Neil Armstrong Biography

1930 - 2012

Neil Armstrong Biography

Aeronautical EngineerPilot
KNOWN FORFirst Human on the Moon, Apollo 11 Astronaut
BIRTHAugust 5 1930, Wapakoneta, Ohio, United States
DEATHAugust 25 2012, Cincinnati, Ohio, United States

Biography

Few men can claim that at one point they were the most famous person on the planet. It’s easier to make that claim when you’re the first person from the planet to set foot on a heavenly body beyond the planet itself. Such is the tale of Neil Armstrong, the famous American astronaut who was the first man to walk on the surface of the moon, but also a famous aeronautical engineer and a professor of some renown. Armstrong was born in 1930 in the tiny town of Wapakoneta, Ohio, which boasted a population of just 5,378 the year of his birth. He attended Purdue University where he studied aeronautical engineering, paid for by the US Navy in exchange for his service. He was born to be a pilot, going on his first airplane ride at age 5, far earlier than most Americans of the era. After two years of college at Purdue, he moved on to two years of flight training and one year as an aviator in the Navy. In 1951, he was activated for combat in the Korean War, and within two months, was flying reconnaissance missions in the active combat zone. He flew 20 combat missions and won multiple medals.

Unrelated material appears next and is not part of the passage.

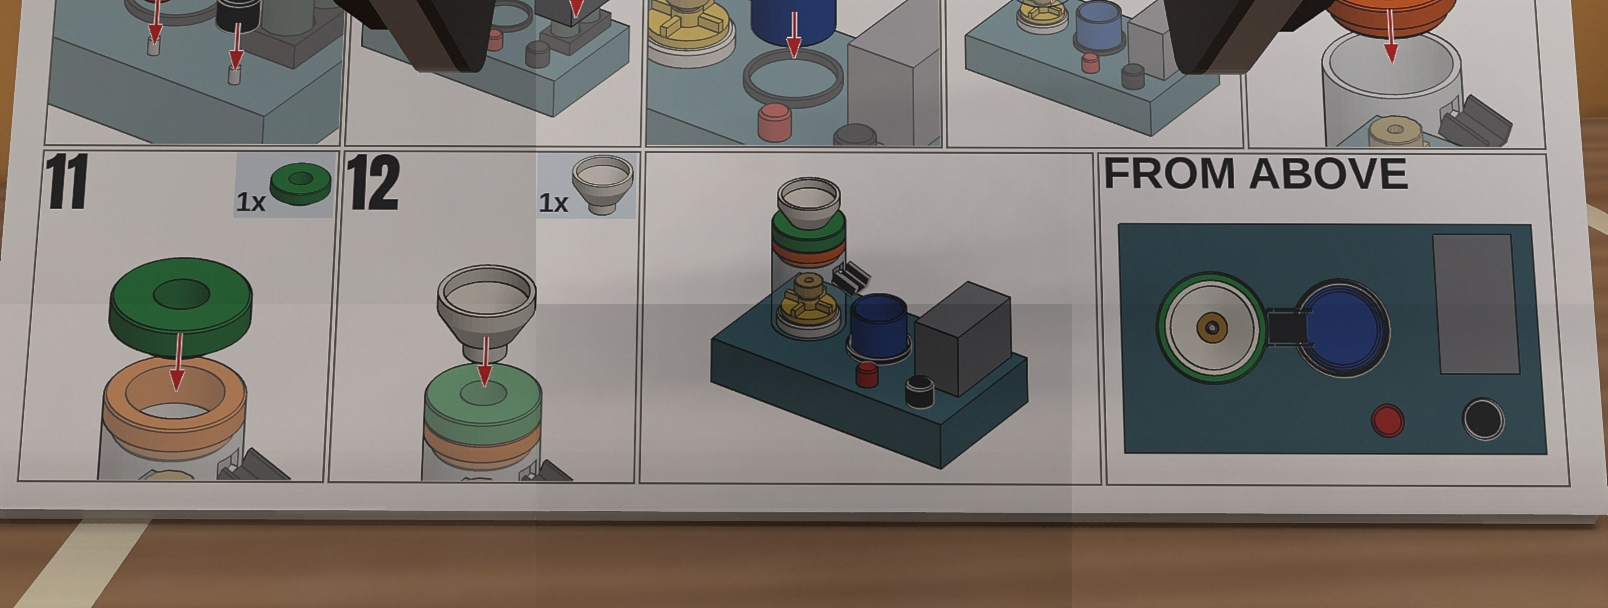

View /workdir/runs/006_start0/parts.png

After returning to Purdue to graduate, Armstrong became an experimental research test pilot. Several times he piloted the North American X-15, a rocket-powered aircraft that set multiple altitude records with him at the controls, reaching 207,000 feet in 1962 and reached a speed of Mach 3. He was never the top pilot, but his engineering background allowed him to understand exactly how the aircraft were designed to work. In 1962, he was chosen as one of the second group of astronauts in the newly-formed NASA. He first flew into space in 1966 onboard the Gemini 8, NASA’s most complex mission to date. Armstrong was the captain of the flight that lasted 75 hours and orbited the Earth 55 times. 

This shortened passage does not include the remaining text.